The "slum" had been located—three buildings in a short block just up from the Battery, surrounded by new buildings. It was a one-privy-to-a-floor, cold-water only setup, with a family living in every room. It existed on high-value land only because the land and buildings were tied up in an estate and couldn't be sold. But they could be remodeled and thrown into one, and contracts were signed, permissions granted, the paperwork alone filled nearly a complete file cabinet.

It would take double the fifty thousand dollars, of course—maybe more. But Randolph had authorized it, hadn't he? He always named half the figure—or less—than he meant to be used. Anyhow, international ratings and sales would more than make up the purse, because this thing would hit socko. Worry about the cash was the last thing that was bothering Oswald.
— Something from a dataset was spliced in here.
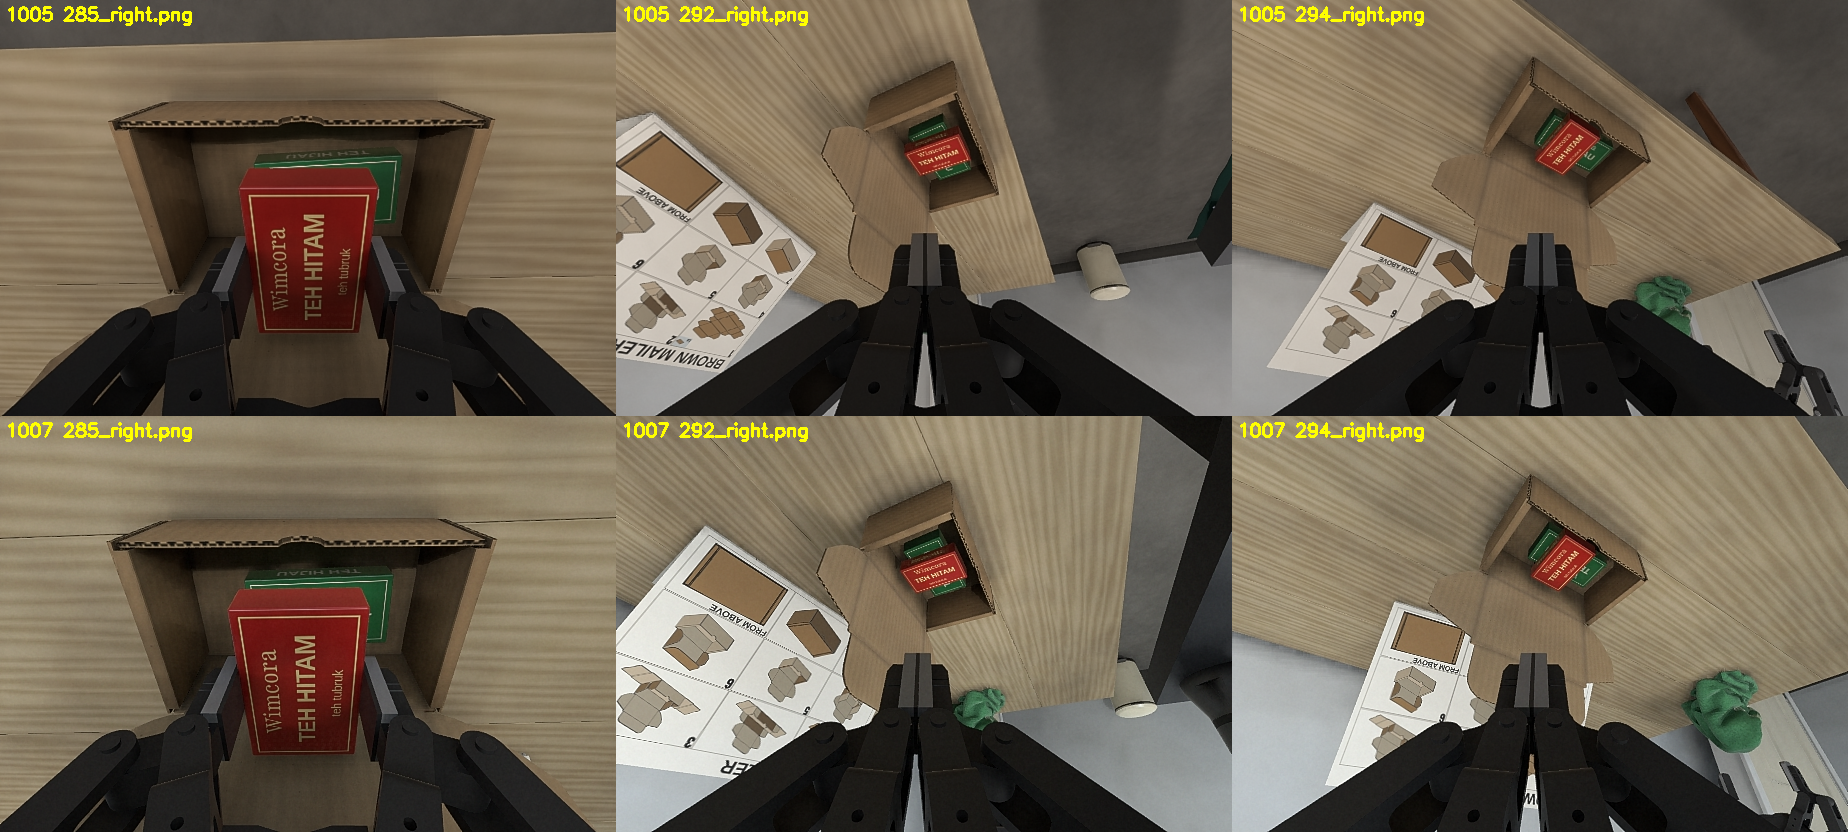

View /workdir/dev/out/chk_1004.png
He had a bear by the tail, and his contract price was tied to the gross....

The show was ballyhooed the whole week while the work went on.

"Clean, clean, Witch clean—what's the witches next big cleanup? Witches of the world, unite—let's cleanup this old world and make it livable...."

The night the new cleanup job was to show, Randolph tuned in his TV as ignorant of the details as the next viewer. It worried him a little that Oswald insisted on keeping him in the dark on everything except the fact that it would be a slum cleanup, but he had the best p.r. men and the best lawyers in the country working on it, he told himself; and certainly the sales charts for the past two weeks had been spectacular.

"We can count on the biggest TV audience of the year tonight," Oswald had told him gleefully at noon. "The buildup's been a natural, and those 'Salem with a new twist and a singing commercial' plugs have been continued on this network—the cost of that was comparatively small—and I've even gotten them onto a few of the really big shows to boot."

Bill Howard came on the screen, his big homely face leaning across the desk toward the TV audience.

"The biggest news in the country right now," Bill said in a solemn tone, "is the biggest single cleanup job in the country today.

"There's a slum," Bill said, "right here in New York that the Witches of the world will unite to cleanup—tonight."

Then he put on the full power of the personality that made him the most listened-to newscaster on the air, TV and radio. The manner that made the news sound human, like it really happened to real people. He put it on full power, and went to work.

First he showed a big map of New York, and talked about how people thought of it as a big, impersonal place, but it wasn't. He made it everybody's home town.

Then he traced the map right down to the exact spot where the buildings were. Then he turned on a movie, and he showed the back-door, garbage strewn, and a room where a family slept, seven of them, and the privy they shared with five other families.